The Western commanders, like those at the East, and with better reason,
were importunate for more men and more equipment. The President could
not, by any effort, meet their requirements. He wrote to McClernand
after the battle of Belmont: "Much, very much, goes undone; but it is
because we have not the power to do it faster than we do." Some troops
were without arms; but, he said, "the plain matter of fact is, our good
people have rushed to the rescue of the government faster than the
government can find arms to put in their hands." Yet, withal, it is true
that Mr. Lincoln's actual interferences at the South and West were so
occasional and incidental, that, since this writing is a biography of
him and not a history of the war, there is need only for a list of the
events which were befalling outside of that absorbing domain which lay
around the rival capitals.
Along the southern Atlantic coast some rather easy successes were
rapidly won. August 29, 1861, Hatteras Inlet was taken, with little
fighting.
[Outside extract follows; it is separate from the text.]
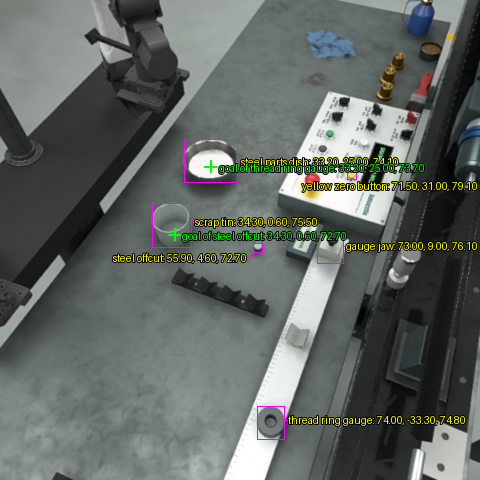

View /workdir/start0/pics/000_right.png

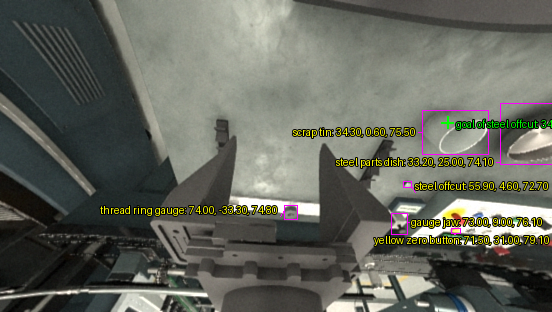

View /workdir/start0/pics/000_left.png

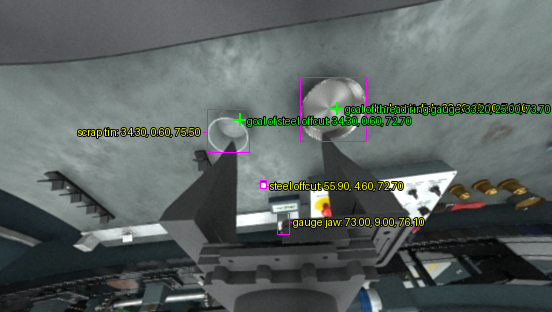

November 7, Port Royal followed. Lying nearly midway between
Charleston and Savannah, and being a very fine harbor, this was a prize
of value. January 7, 1862, General Burnside was directed to take command
of the Department of North Carolina. February 8, Roanoke Island was
seized by the Federal forces. March 14, Newbern fell. April 11, Fort
Pulaski, at the mouth of the Savannah River, was taken.